Sans réserve ni timidité, elle enlève son t-shirt et se tient devant moi dans une petite culotte rose pâle qui a une tache perceptible à l'apex de ses jambes. Un sourire malicieux apparaît sur son visage alors qu'elle regarde entre mes jambes.

"Je me souviens que tu espérais que nous pourrions avoir un rendez-vous intime dans cette luxueuse douche," flirte-t-elle, reculant d'un pas vers ma chambre. "Tu viens, capitaine?"

* Fluff crème de Marshmallow

Termes militaires

Alphas- L'uniforme de service composé de couleurs vert olive et kaki.

CACO - Le membre militaire chargé de transmettre les nouvelles à la famille d'un soldat porté disparu en service ou tué en service.
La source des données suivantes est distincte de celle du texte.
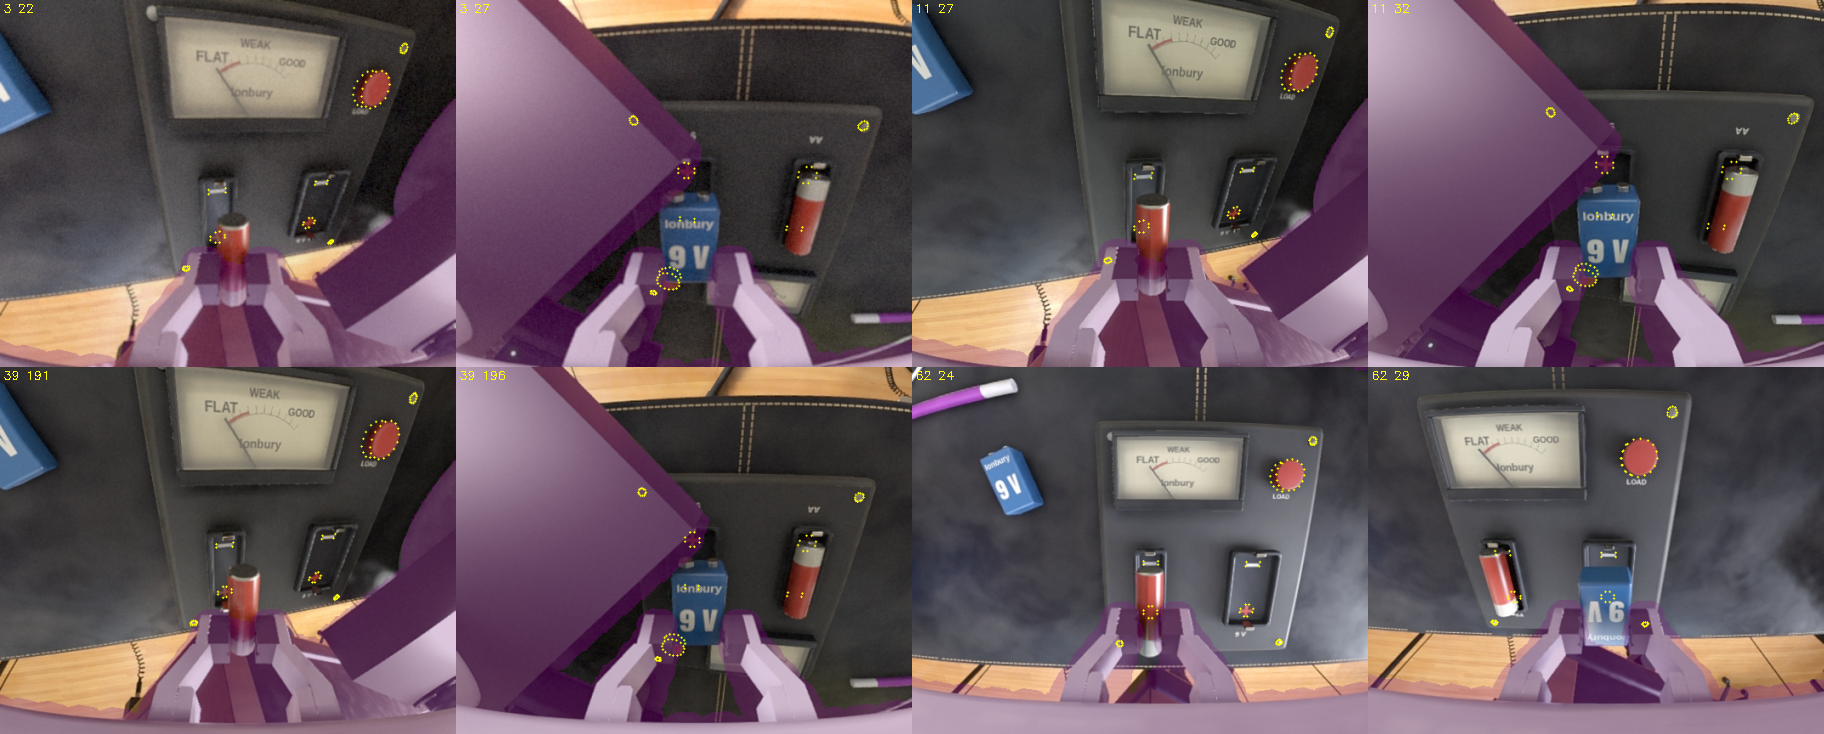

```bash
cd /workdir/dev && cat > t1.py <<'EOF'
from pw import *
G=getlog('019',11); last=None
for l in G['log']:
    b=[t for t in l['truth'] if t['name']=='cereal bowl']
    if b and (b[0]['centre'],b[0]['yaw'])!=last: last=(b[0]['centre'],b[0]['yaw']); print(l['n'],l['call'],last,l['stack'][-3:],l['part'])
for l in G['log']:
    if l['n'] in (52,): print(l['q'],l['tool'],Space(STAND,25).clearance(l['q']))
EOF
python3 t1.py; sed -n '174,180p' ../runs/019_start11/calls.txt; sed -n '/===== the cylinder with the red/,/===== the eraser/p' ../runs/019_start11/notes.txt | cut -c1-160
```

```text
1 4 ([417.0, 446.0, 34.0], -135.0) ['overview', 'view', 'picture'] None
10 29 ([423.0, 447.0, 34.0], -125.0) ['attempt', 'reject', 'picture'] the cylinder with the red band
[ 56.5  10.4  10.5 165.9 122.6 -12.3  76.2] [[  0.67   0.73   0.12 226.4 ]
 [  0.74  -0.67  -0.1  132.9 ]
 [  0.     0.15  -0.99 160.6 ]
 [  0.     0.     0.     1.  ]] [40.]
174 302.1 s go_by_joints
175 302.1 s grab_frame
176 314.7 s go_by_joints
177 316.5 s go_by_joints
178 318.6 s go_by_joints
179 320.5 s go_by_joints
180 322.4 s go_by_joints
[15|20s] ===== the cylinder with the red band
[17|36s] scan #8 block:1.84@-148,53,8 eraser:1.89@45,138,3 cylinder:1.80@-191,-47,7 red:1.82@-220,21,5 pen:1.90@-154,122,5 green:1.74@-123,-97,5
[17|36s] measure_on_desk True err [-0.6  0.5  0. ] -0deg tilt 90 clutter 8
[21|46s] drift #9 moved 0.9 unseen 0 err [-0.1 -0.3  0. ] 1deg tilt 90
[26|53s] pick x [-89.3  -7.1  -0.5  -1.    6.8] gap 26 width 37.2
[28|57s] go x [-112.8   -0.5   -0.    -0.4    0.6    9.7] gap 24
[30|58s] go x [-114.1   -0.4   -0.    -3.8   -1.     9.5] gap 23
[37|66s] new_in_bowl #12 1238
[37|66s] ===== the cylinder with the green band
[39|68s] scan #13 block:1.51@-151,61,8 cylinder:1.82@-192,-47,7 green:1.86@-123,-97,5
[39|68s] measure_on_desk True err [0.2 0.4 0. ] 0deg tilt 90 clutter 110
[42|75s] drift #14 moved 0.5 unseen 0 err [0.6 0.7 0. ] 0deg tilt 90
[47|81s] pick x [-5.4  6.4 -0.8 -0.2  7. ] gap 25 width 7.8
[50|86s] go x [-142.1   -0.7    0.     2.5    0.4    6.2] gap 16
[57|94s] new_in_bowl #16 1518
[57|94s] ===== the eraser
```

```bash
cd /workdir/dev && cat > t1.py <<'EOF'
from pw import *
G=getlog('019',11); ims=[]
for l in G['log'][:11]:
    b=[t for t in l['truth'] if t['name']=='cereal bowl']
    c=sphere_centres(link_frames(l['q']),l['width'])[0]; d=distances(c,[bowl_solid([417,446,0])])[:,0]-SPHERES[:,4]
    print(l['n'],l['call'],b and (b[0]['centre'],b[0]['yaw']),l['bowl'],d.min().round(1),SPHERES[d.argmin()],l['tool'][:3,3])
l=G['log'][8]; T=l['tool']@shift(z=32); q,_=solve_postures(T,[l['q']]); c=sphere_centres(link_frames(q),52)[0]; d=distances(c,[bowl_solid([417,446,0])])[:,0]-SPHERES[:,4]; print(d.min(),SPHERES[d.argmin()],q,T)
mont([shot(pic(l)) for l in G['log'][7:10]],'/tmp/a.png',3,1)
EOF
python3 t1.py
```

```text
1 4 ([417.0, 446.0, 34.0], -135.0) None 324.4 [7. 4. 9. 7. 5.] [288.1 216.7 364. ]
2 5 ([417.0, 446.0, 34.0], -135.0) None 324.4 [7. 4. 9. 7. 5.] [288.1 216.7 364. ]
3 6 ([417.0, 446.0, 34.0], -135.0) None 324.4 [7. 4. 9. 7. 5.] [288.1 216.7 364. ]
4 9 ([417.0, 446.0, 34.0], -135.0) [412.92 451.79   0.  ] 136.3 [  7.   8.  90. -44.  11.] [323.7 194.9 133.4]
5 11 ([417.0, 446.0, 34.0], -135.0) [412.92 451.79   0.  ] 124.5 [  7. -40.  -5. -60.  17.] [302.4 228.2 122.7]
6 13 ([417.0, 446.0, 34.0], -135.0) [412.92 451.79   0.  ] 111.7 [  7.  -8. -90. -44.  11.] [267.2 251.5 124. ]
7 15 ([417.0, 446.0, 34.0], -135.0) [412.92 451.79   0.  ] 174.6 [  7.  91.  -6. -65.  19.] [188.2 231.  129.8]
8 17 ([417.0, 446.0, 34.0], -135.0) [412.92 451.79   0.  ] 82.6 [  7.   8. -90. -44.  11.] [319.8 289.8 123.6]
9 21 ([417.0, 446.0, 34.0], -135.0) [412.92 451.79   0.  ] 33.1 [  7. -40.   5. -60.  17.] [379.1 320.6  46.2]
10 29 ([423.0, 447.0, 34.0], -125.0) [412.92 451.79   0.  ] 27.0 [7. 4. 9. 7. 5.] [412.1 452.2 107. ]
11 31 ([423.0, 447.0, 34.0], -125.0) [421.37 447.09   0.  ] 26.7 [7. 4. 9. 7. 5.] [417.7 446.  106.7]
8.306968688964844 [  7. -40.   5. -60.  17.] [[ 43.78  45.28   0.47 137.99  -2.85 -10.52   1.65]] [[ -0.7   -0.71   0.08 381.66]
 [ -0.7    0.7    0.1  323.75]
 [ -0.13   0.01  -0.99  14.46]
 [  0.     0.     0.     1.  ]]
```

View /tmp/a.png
PCS - changement définitif de base - habituellement pendant trois ans.

Ammo - Munitions

"In Theater" zone des opérations de combat. - Afghanistan, Irak, etc.

CO – Officier Commandant

"Wet Down" - une fête pour célébrer la promotion de tout le personnel des sous-officiers ou des officiers. Le Marine étant promu est censé payer pour quiconque vient pour l'honorer.

Marine Staff NCOs (les grades dans la Marine) - Sergent d'état-major, Sergent-chef, Sergent-chef, Sergent-chef, Maître artilleur, Sergent, Sergent-major, Sergent-major du Corps des marines

Officiers de marine (en ordre de grade) - 2e lieutenant, 1er lieutenant, capitaine, major (commandant), lieutenant-colonel, colonel, général de brigade, major-général, lieutenant-colonel, Général

"In zone" - ayant passé suffisamment de temps avec un grade pour être éligible à la promotion.